Ingredientes:

  • 4 chiles poblanos grandes
  • 200 gramos de queso Oaxaca o queso fresco, rallado
  • 2 huevos
  • 1/2 taza de harina de trigo
  • Aceite vegetal para freír
  • Sal al gusto

Paso 1: Asar los chiles

  1. Coloca los chiles poblanos directamente sobre la llama de la estufa o en una parrilla precalentada.
  2. Asa los chiles, girándolos de vez en cuando, hasta que la piel se haya carbonizado y esté negra y ampollada.
  3. Retira los chiles del fuego y colócalos en una bolsa de plástico sellada o en un recipiente cubierto con papel film durante unos 10 minutos. Esto ayudará a que la piel se desprenda más fácilmente.

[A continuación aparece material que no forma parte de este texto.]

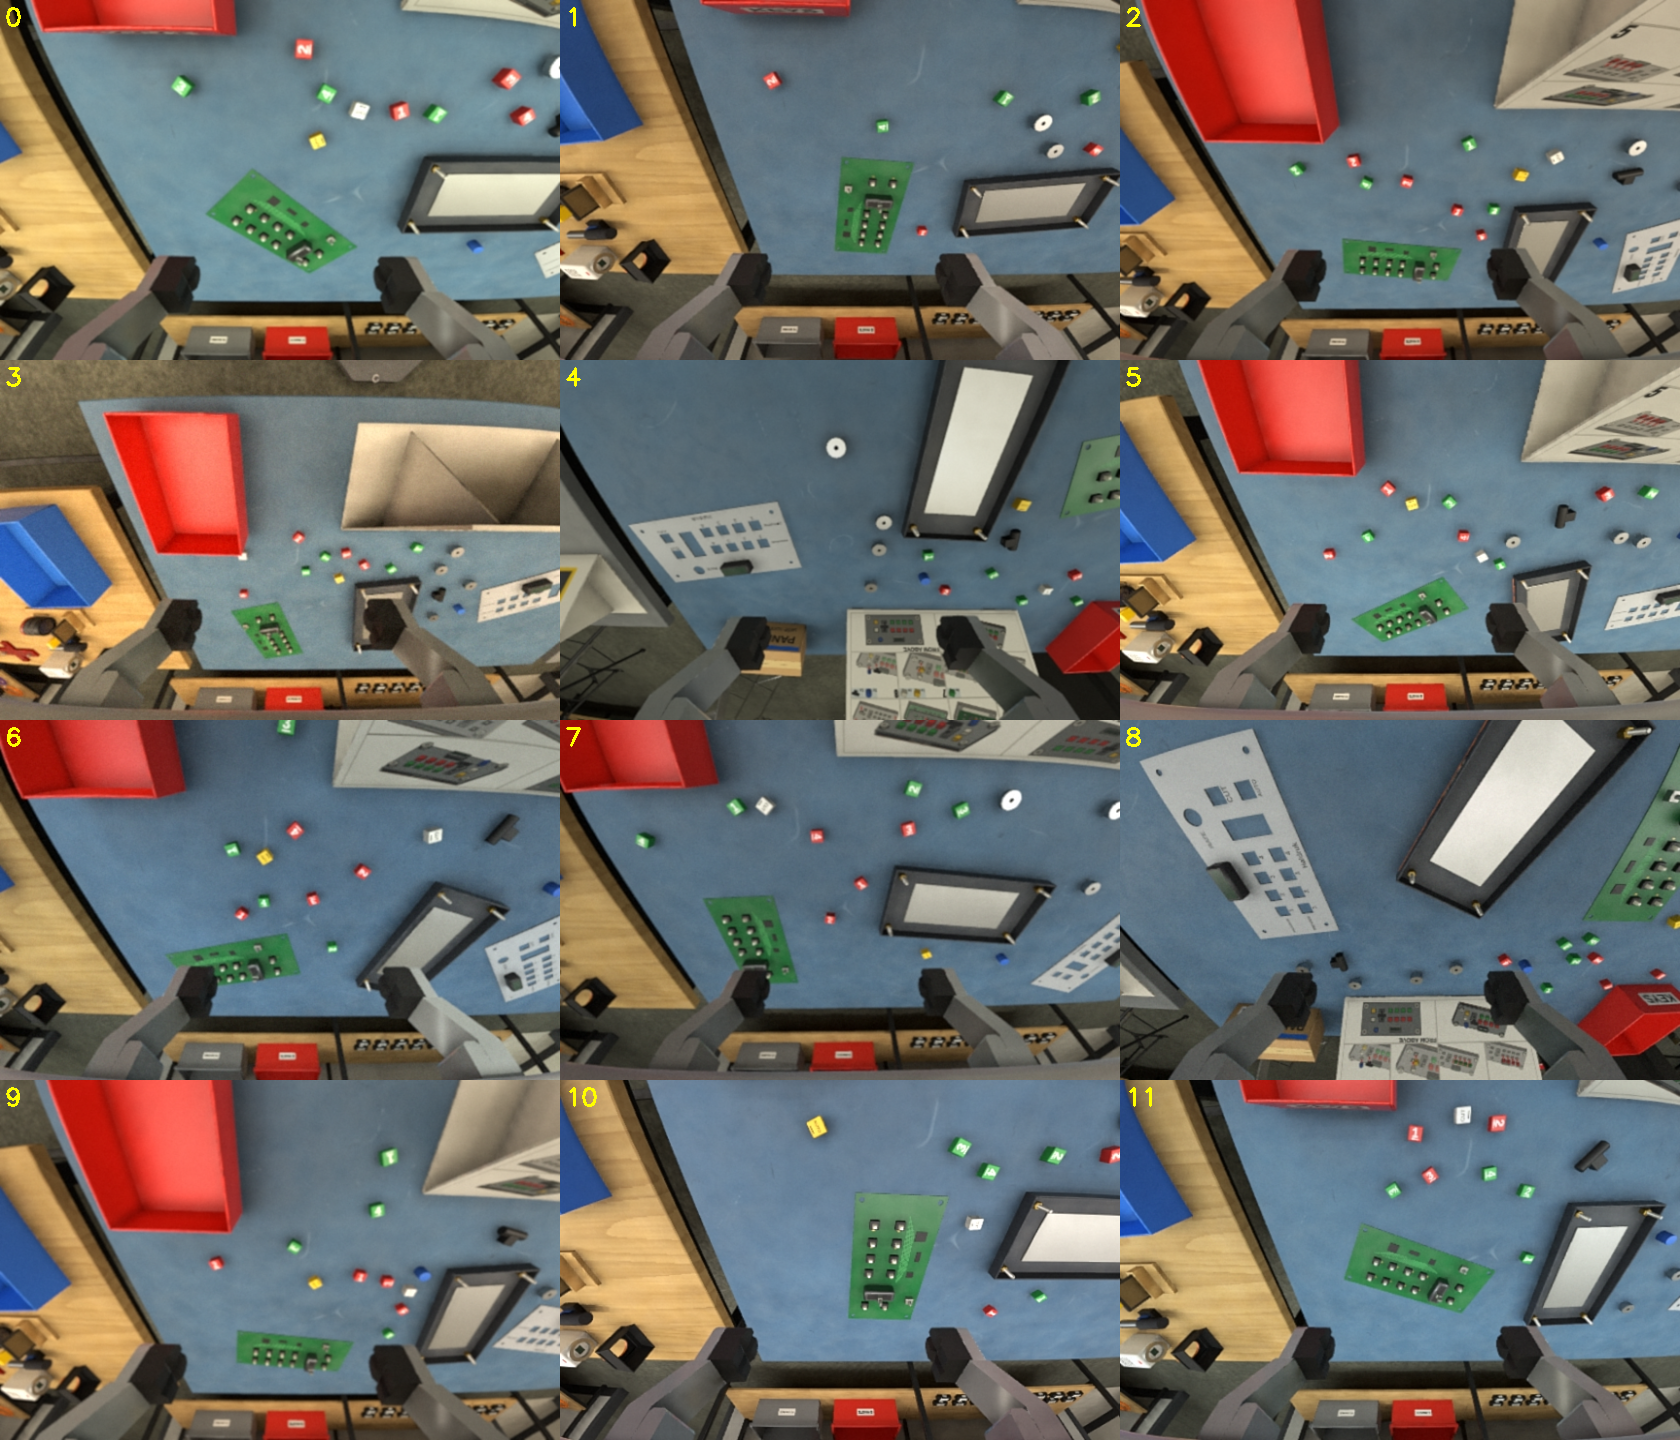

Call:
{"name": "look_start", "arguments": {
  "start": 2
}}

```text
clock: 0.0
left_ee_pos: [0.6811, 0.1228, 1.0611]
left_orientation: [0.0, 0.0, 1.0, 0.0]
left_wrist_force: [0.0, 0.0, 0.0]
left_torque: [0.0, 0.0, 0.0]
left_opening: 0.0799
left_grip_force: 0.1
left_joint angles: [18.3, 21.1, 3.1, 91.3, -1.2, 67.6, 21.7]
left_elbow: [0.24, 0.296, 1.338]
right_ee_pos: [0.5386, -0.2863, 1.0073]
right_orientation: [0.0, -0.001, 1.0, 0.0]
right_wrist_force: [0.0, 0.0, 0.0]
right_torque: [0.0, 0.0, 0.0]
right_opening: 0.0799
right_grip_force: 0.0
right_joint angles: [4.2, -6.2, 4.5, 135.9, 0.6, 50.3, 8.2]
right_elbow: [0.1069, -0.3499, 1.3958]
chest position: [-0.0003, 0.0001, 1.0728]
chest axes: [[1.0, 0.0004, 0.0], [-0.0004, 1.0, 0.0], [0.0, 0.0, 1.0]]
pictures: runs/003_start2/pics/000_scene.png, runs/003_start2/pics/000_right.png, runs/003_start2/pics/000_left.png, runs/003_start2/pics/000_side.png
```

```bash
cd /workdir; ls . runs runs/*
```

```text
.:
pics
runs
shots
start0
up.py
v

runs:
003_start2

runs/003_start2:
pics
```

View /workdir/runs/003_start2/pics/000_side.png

Paso 2: Pelar y desvenar los chiles

  1. Pasados los 10 minutos, saca los chiles de la bolsa o recipiente y retira la piel negra con cuidado.
  2. Haz una incisión vertical en cada chile y retira las semillas y venas con cuidado. Asegúrate de no romper los chiles en el proceso.
  3. Enjuaga los chiles suavemente con agua para eliminar cualquier residuo de piel o semillas.

Paso 3: Rellenar los chiles

  1. Rellena cada chile con el queso rallado. Asegúrate de no sobrepasar su capacidad de relleno, ya que podría dificultar el cierre.

Paso 4: Preparar el capeado

  1. Separa las claras y las yemas de los huevos en recipientes diferentes.
  2. Bate las claras a punto de nieve utilizando una batidora eléctrica o manual.
  3. Agrega las yemas a las claras batidas y continúa batiendo hasta obtener una mezcla homogénea.
  4. Agrega sal al gusto y mezcla nuevamente.
  5. Vierte la harina en un plato o recipiente plano.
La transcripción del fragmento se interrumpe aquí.